Ils descendent du haut d’un clocher comme des chats ; ils traversent des marais à tire-d’aile comme des hirondelles ; ils s’asseient sur des barils de poudre qu’ils jettent ensuite à la tête de leurs ennemis. Ils sont tous boxeurs, danseurs, chimistes, mécaniciens, équilibristes et prestidigitateurs, gens doués de muscles et de nerfs effroyables, acrobates prodigieux, — de sublimes brutes. Les plus remarquables de ces messieurs sont un nain, trois géans, un louche, un bourreau, quatre bouffons, un boiteux, un goîtreux. Sans doute M. Ainsworth se frotte les mains quand il a improvisé une de ces difficiles et savantes inventions.

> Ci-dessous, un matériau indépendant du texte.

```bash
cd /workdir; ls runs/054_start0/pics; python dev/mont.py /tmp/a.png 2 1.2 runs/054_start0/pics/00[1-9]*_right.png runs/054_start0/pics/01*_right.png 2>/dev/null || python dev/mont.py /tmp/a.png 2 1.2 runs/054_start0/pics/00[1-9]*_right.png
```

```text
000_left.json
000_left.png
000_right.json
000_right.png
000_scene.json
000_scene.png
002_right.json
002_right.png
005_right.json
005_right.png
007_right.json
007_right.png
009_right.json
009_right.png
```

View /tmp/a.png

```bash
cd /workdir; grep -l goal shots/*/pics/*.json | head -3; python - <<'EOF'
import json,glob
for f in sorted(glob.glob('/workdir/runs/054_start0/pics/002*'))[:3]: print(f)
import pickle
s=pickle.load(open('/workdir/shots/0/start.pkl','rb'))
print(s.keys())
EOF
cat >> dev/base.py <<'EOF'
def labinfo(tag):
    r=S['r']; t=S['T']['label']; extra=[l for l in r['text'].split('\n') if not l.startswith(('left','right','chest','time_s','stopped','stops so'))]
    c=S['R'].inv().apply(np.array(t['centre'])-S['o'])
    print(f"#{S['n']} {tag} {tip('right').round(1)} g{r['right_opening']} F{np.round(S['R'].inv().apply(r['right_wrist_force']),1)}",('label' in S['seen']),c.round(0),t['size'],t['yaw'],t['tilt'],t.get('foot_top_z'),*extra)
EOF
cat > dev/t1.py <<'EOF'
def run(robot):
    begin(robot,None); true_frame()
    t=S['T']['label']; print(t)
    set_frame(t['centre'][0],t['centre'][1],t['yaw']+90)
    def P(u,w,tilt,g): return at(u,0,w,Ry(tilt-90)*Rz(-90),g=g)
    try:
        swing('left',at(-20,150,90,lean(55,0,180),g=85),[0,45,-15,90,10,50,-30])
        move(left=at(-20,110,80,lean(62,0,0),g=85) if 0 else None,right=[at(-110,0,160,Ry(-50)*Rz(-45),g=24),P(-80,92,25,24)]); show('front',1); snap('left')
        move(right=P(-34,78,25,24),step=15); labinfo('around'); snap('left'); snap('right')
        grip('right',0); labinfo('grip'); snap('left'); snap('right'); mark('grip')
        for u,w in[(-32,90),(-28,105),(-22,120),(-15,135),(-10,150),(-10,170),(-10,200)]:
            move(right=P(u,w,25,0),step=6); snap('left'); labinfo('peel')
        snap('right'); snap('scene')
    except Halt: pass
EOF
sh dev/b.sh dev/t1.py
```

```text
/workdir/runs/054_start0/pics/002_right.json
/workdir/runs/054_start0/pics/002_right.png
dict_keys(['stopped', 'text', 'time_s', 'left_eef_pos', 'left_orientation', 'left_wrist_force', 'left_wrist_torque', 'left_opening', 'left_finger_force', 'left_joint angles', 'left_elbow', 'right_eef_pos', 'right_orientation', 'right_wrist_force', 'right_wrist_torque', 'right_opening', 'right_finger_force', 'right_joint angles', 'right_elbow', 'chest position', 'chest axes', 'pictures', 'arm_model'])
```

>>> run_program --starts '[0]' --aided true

En croyant suivre la trace de Walter Scott, et en l’imitant de très près quant au procédé matériel, Ainsworth est resté aussi loin que possible de son maître. Scott peint des vivans, Ainsworth ne fait que des maquettes. Scott non-seulement esquisse, mais fouille curieusement ses caractères ; Ainsworth ne prend ses personnages que pour des prétextes auxquels il suspend, comme à des clous, les faits et les incidens bizarres qu’il entasse. Scott se délecte dans l’étude des hommes, Ainsworth s’amuse à toutes les choses extraordinaires et de nature morte qu’il rencontre ou qu’il découvre. L’un peint une galerie de tableaux et soigne ses portraits, il est artiste ; l’autre fait collection de curiosités qu’il jette dans son cabinet : crocodiles, lézards, embryons, monstres, reptiles, vieux meubles qu’il raccommode, bizarreries de la nature et de l’art, le tout éclairé d’une fausse lumière. Accourez donc, cadavres galvanisés, sorcières chauves, conspirateurs trempés de sang et de sanie, et vous aussi, magiciennes de carrefours, squelettes de pendus, ombres des morts, lumières errantes sur les marais, et composez entre vous une littérature exclusive ; dansez autour de ce panthéon littéraire qui est la morgue du Parnasse, et où règne M. Ainsworth après Lewis, Maturin et Mme Radcliffe, dont il parodie violemment les fantaisies.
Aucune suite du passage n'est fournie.